Омерзительные скелеты, которые она, быть может, хранит в шкафу, не потревожат наши отношения – смотреть ей в глаза я не буду, чтобы не разочароваться и не потерять единственного человека, которому не противно со мной общаться. Это казалось нечестно по отношению к себе, к своим идеалам высокой духовности. Мысль уйти в монастырь посещала меня несколько раз, но неуверенность в том, что там я обрету долгожданную духовность и встречу тех, кому не страшно смотреть в глаза, останавливала. Я хотел обсудить это с Софьей, только не знал, хватит ли смелости рассказать и хватит ли у нее жизненного опыта, чтобы понять меня.

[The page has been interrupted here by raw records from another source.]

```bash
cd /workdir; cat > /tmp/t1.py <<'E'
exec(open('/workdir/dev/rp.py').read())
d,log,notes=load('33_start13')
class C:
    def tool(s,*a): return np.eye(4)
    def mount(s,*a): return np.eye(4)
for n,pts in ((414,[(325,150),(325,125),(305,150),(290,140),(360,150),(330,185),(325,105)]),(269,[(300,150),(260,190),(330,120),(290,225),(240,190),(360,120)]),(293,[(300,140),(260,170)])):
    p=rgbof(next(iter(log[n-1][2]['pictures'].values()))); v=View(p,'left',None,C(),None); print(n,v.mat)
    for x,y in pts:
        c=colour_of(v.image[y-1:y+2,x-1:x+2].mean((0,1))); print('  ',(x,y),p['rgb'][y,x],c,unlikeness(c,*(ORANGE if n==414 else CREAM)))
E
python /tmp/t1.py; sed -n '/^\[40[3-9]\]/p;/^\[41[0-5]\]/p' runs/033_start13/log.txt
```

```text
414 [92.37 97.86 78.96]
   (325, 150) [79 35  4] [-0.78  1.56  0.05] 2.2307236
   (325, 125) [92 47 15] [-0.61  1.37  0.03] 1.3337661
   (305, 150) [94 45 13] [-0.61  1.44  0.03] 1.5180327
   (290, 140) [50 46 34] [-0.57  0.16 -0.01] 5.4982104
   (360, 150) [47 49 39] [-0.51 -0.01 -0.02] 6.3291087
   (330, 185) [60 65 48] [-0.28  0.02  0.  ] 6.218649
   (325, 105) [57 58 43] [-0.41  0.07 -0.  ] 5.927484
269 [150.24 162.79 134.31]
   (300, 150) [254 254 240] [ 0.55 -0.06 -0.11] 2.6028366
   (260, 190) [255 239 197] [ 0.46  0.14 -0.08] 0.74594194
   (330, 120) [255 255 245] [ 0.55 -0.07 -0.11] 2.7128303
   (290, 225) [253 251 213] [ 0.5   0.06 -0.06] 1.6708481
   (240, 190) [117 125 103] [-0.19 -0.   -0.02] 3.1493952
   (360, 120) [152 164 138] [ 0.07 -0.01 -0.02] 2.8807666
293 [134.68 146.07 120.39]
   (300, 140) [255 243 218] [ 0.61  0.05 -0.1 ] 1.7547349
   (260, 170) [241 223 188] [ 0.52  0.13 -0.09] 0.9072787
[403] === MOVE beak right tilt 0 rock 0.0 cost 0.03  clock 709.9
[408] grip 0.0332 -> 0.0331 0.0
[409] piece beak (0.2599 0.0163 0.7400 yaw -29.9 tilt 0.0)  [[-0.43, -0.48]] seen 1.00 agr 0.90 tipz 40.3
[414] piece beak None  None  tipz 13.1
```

Тишину нарушил резкий, громкий звук. Я вздрогнул. Что это? Звук не умолкал и продолжал нудно грохотать. Вслушавшись, я распознал звонок мобильного и стремглав бросился к нему. Сколько времени он молчал, и вот кто-то решился набрать мой номер. Я не поверил глазам – это был Леха. С опаской нажал я на сенсорный экран, чтобы ответить. Что взбрело спьяну ему в голову?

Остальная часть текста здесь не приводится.